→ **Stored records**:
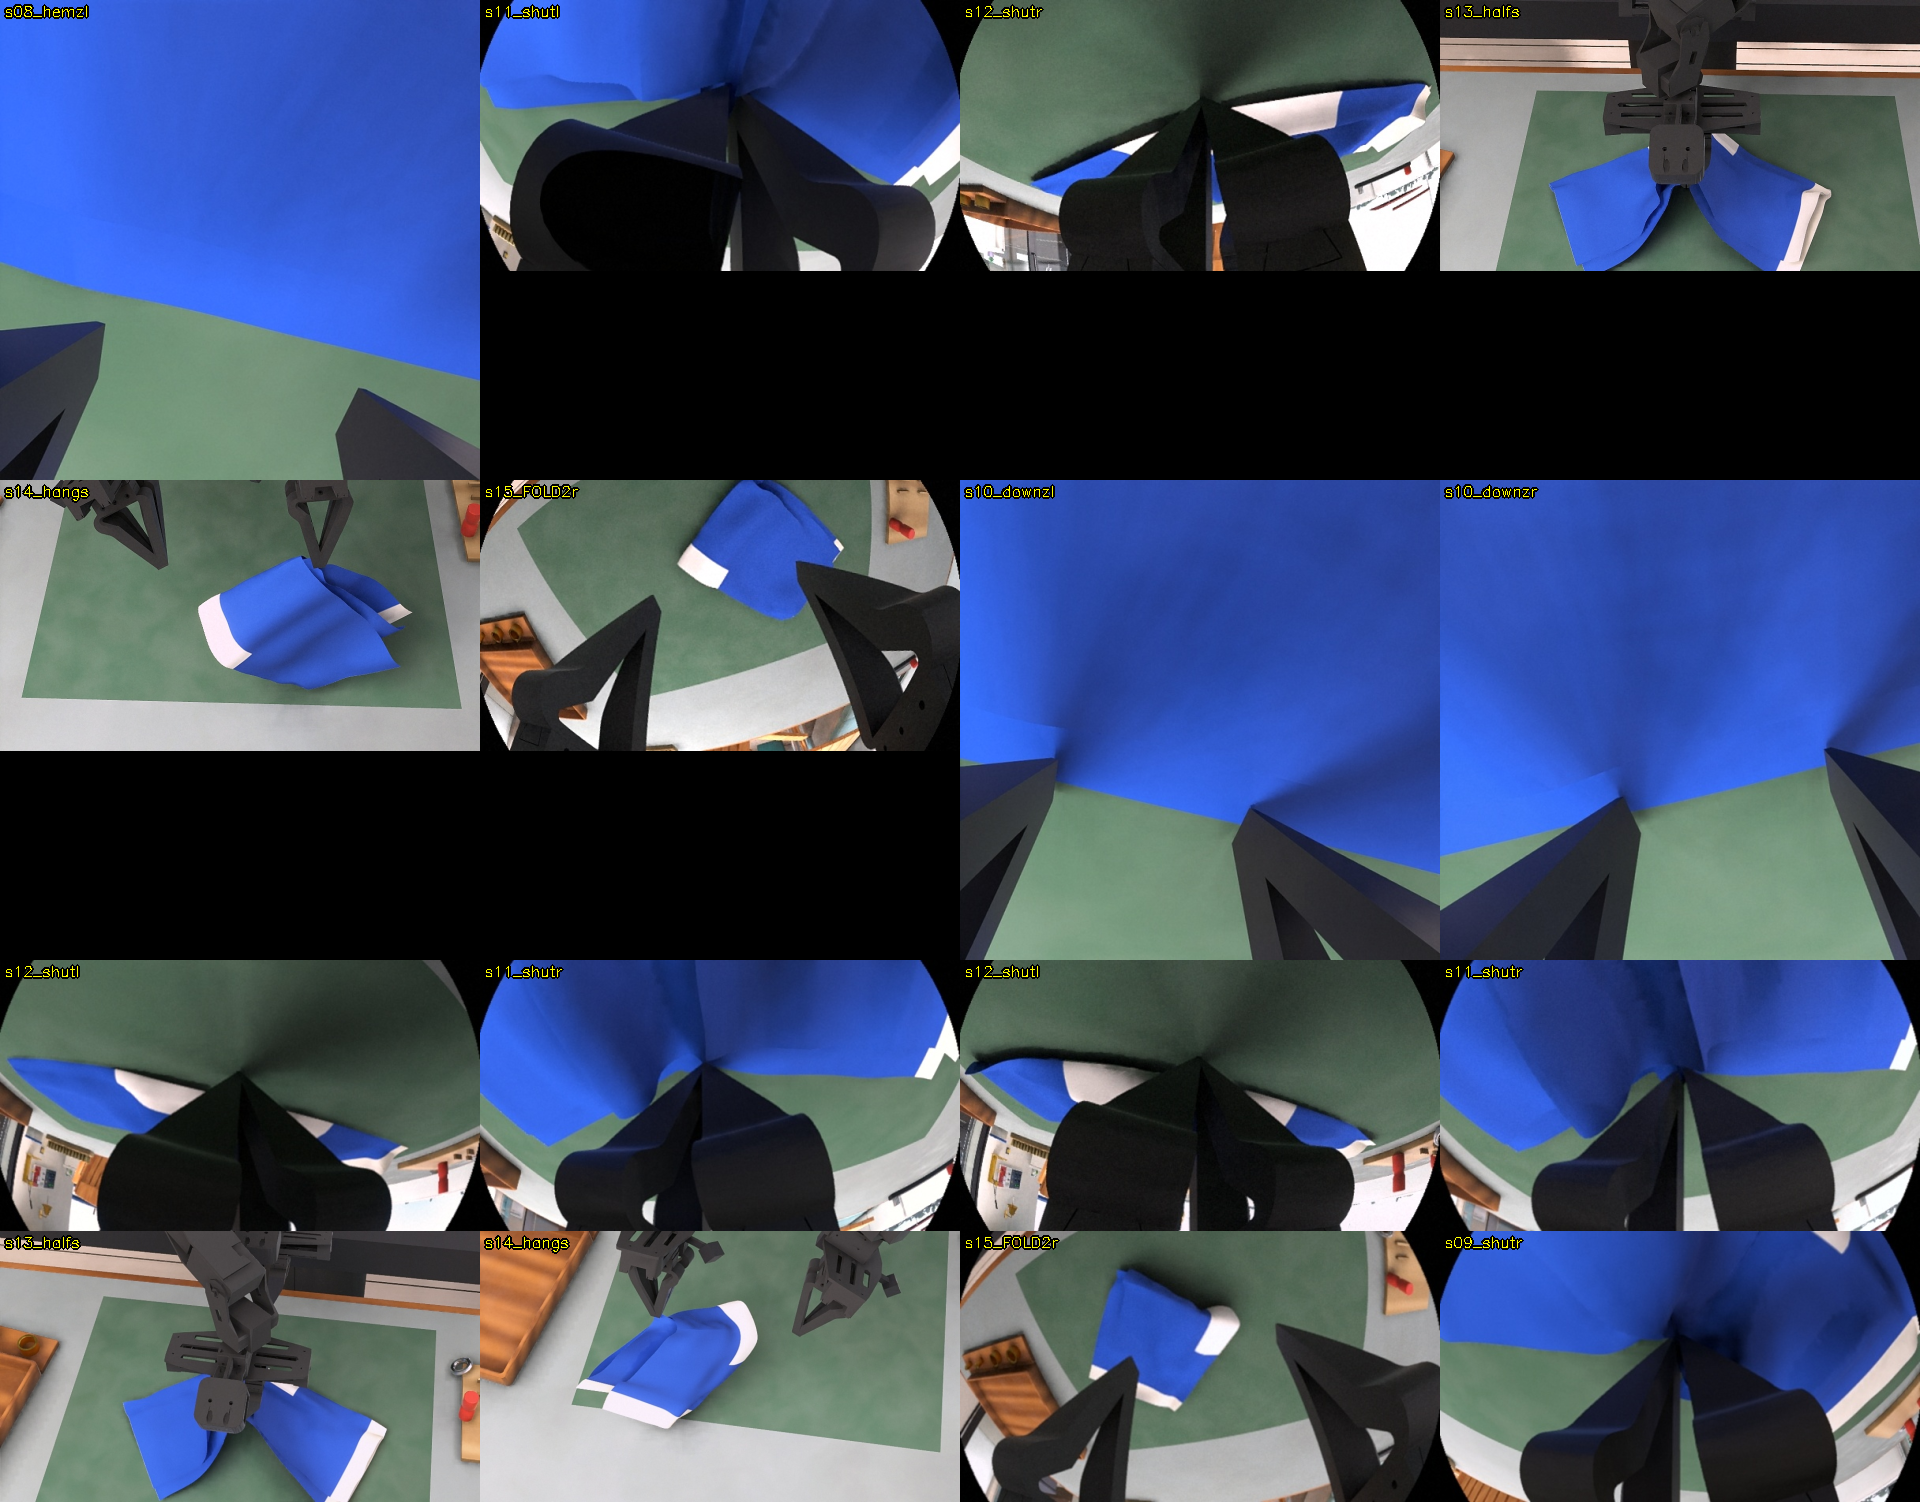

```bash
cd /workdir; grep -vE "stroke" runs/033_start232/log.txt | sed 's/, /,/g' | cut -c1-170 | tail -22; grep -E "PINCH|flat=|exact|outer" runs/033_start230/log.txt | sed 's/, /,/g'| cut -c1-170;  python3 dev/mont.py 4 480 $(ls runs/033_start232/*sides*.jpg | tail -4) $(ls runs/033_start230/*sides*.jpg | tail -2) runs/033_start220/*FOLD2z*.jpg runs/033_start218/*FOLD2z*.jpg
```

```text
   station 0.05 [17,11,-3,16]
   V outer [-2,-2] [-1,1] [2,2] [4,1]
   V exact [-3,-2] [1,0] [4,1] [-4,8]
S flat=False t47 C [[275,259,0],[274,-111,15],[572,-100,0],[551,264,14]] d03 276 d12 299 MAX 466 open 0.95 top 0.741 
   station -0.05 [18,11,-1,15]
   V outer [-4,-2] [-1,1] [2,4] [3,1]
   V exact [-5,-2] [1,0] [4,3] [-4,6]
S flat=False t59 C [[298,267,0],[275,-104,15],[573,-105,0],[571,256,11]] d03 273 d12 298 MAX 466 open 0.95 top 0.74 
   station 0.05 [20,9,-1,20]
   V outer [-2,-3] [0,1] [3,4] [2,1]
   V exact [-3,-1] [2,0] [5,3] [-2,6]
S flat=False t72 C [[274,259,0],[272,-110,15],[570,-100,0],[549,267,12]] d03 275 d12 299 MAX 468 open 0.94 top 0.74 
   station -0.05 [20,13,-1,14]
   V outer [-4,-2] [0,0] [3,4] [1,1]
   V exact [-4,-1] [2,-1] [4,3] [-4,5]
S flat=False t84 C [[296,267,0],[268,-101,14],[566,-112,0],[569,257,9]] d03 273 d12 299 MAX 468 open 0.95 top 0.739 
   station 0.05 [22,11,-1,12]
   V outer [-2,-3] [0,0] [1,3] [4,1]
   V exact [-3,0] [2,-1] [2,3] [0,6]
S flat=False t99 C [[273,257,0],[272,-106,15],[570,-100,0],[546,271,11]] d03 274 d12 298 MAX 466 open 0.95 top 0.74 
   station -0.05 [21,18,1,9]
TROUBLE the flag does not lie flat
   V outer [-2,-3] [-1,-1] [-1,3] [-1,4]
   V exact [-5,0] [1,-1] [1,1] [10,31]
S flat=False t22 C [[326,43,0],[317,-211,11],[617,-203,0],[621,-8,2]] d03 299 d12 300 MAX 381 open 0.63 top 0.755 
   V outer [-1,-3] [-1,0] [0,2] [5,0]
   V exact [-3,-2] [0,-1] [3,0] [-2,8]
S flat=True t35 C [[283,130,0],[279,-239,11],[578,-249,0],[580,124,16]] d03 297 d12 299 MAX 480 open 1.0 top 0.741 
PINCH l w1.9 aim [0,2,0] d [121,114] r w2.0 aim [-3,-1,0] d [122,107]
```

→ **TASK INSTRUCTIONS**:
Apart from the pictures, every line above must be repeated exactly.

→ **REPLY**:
```bash
cd /workdir; grep -vE "stroke" runs/033_start232/log.txt | sed 's/, /,/g' | cut -c1-170 | tail -22; grep -E "PINCH|flat=|exact|outer" runs/033_start230/log.txt | sed 's/, /,/g'| cut -c1-170;  python3 dev/mont.py 4 480 $(ls runs/033_start232/*sides*.jpg | tail -4) $(ls runs/033_start230/*sides*.jpg | tail -2) runs/033_start220/*FOLD2z*.jpg runs/033_start218/*FOLD2z*.jpg
```

```text
   station 0.05 [17,11,-3,16]
   V outer [-2,-2] [-1,1] [2,2] [4,1]
   V exact [-3,-2] [1,0] [4,1] [-4,8]
S flat=False t47 C [[275,259,0],[274,-111,15],[572,-100,0],[551,264,14]] d03 276 d12 299 MAX 466 open 0.95 top 0.741 
   station -0.05 [18,11,-1,15]
   V outer [-4,-2] [-1,1] [2,4] [3,1]
   V exact [-5,-2] [1,0] [4,3] [-4,6]
S flat=False t59 C [[298,267,0],[275,-104,15],[573,-105,0],[571,256,11]] d03 273 d12 298 MAX 466 open 0.95 top 0.74 
   station 0.05 [20,9,-1,20]
   V outer [-2,-3] [0,1] [3,4] [2,1]
   V exact [-3,-1] [2,0] [5,3] [-2,6]
S flat=False t72 C [[274,259,0],[272,-110,15],[570,-100,0],[549,267,12]] d03 275 d12 299 MAX 468 open 0.94 top 0.74 
   station -0.05 [20,13,-1,14]
   V outer [-4,-2] [0,0] [3,4] [1,1]
   V exact [-4,-1] [2,-1] [4,3] [-4,5]
S flat=False t84 C [[296,267,0],[268,-101,14],[566,-112,0],[569,257,9]] d03 273 d12 299 MAX 468 open 0.95 top 0.739 
   station 0.05 [22,11,-1,12]
   V outer [-2,-3] [0,0] [1,3] [4,1]
   V exact [-3,0] [2,-1] [2,3] [0,6]
S flat=False t99 C [[273,257,0],[272,-106,15],[570,-100,0],[546,271,11]] d03 274 d12 298 MAX 466 open 0.95 top 0.74 
   station -0.05 [21,18,1,9]
TROUBLE the flag does not lie flat
   V outer [-2,-3] [-1,-1] [-1,3] [-1,4]
   V exact [-5,0] [1,-1] [1,1] [10,31]
S flat=False t22 C [[326,43,0],[317,-211,11],[617,-203,0],[621,-8,2]] d03 299 d12 300 MAX 381 open 0.63 top 0.755 
   V outer [-1,-3] [-1,0] [0,2] [5,0]
   V exact [-3,-2] [0,-1] [3,0] [-2,8]
S flat=True t35 C [[283,130,0],[279,-239,11],[578,-249,0],[580,124,16]] d03 297 d12 299 MAX 480 open 1.0 top 0.741 
PINCH l w1.9 aim [0,2,0] d [121,114] r w2.0 aim [-3,-1,0] d [122,107]
```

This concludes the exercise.